Do not read The Empire That Is Silent (Borgomanero, Giuliano Ladolfi Editore, 2019) as a book of poetry or, worse still, of poetic prose.

Read it, instead, as a run-in of the breath and with a run-up of the breath, with the certainty that the language is capable of inventing worlds and that the violent ugliness of the so-called real gets stuck and is in trouble and turns out even more (dangerously) stupid and unjust if it breaks away from a book like this.

Go along it with your hands and feet that have the sky as an abyss (remember Paul Celan and the Darmstadt speech?), Entering it as in an oblong gazebo (remember the invitation that Antonio Leonardo Verri addressed to poets?), Feeling in the flesh the exile and its privileges.
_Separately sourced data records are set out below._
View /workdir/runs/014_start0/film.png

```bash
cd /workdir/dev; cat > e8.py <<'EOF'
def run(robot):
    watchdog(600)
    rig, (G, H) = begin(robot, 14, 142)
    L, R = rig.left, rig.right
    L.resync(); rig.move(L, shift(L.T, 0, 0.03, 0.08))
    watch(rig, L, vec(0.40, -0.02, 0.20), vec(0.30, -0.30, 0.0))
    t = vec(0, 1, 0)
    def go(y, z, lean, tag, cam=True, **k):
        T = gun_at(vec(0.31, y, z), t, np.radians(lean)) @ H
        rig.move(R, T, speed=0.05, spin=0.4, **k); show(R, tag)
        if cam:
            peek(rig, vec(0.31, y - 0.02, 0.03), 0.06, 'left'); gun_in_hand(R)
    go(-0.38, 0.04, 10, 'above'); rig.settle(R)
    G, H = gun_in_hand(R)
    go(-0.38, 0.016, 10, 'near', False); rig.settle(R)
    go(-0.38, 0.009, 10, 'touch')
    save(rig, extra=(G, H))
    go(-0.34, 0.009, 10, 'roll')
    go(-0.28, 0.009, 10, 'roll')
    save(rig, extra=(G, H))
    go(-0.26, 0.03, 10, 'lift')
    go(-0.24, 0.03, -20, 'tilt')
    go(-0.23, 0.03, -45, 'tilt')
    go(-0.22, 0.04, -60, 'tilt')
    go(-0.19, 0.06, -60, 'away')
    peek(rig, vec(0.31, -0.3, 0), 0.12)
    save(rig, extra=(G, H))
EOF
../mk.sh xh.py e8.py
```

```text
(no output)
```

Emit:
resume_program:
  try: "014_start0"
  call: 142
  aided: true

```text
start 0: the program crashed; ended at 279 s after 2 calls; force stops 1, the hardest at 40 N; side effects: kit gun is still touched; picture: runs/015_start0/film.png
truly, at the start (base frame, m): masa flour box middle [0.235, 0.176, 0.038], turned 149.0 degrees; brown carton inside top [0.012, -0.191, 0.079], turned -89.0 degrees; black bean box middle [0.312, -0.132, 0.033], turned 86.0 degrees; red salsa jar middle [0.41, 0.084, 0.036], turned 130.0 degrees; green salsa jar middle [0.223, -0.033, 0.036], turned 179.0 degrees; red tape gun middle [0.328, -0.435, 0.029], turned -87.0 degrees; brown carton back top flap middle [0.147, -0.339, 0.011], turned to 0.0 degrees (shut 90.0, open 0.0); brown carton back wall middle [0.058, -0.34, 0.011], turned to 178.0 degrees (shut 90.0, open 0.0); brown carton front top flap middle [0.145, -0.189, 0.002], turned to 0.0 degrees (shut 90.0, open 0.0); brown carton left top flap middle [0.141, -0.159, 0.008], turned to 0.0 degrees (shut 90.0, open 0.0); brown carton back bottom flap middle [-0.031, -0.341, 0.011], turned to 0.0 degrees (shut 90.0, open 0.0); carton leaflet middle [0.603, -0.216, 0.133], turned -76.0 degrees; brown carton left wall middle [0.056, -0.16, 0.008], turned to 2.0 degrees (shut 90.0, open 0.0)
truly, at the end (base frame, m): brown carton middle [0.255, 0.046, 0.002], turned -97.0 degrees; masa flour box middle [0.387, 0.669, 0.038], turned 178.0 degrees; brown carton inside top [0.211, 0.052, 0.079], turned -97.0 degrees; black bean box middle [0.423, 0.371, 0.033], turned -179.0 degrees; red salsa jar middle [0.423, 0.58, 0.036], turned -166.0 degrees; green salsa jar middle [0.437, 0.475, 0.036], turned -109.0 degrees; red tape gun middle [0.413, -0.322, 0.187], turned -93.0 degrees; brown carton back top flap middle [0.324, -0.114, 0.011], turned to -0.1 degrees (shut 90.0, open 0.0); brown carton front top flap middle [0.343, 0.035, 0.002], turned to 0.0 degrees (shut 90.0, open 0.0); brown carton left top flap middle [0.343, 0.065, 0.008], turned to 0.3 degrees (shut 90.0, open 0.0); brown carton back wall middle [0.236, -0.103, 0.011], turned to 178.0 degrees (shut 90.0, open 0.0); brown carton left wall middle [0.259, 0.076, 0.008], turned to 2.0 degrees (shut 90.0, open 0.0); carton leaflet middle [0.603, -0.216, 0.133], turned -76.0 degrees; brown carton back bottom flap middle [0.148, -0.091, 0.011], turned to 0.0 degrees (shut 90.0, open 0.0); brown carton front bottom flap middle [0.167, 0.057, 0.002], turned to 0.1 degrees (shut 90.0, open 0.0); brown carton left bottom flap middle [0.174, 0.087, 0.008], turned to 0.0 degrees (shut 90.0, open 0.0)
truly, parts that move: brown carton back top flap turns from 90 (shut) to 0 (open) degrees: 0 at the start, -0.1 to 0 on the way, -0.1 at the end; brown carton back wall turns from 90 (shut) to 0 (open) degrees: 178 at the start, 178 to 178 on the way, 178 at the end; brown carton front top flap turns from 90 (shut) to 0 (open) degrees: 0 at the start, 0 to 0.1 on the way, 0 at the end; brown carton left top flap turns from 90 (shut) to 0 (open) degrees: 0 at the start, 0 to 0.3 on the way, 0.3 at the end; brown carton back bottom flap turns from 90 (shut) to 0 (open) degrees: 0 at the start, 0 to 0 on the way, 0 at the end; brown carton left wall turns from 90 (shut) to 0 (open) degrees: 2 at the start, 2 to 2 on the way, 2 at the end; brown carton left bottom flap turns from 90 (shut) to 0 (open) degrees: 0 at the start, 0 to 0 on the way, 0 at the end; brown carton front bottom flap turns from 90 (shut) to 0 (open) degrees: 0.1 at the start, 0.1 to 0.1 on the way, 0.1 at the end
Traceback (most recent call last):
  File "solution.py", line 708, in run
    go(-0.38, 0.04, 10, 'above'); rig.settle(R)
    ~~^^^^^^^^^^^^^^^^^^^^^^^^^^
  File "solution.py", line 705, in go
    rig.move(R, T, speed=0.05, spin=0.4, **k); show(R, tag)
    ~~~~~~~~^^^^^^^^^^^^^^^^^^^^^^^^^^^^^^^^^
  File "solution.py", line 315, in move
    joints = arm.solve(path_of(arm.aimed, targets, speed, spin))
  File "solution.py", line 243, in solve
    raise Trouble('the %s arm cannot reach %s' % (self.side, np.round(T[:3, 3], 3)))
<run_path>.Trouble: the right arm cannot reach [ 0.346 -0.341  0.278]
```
It is touched in its numerous uncovered nerves that vibrate in the resonance chamber of language and travel, readings and epoch (the present one, also dog-wolf), in its long (very long), painful (painful) gestation , in its striving from the verse to the other, because here the verse expands and lasts whole pages, breath and anxiety to say, version of Ilaria and continuous inversion of thought-writing.

We cross it by taking in the mind Figura (another very recent risk of language and oversea) of Paolo Fichera and Venenum of Giorgino, Pagano, Truglia, cradling next always a trobar leu of fraternal complicity, of obvious substantial alliance.

You swim like swirling water, like the Adriatic and Ionian Salento, like Lecce stone so tender and malleable and crumbly that it is the sister of the water from which it emerged to build itself a city of visions (in the Empire of Hilary the vision justifies the saying, saying justifies the vision, the geographical plots of a beloved and tragic Europe intertwine and come back to melt, unchanging continuous change).

We rewrite it page after page by copying it word by word as it is for each coat of arms codicum: derive a code from the other, a reading from the other, a place from the previous one in which one was, but also in which one was not: the marking of the one that has not yet been read, not yet written, not yet seen is deeply engraved in the visa, in the bed, in the writing.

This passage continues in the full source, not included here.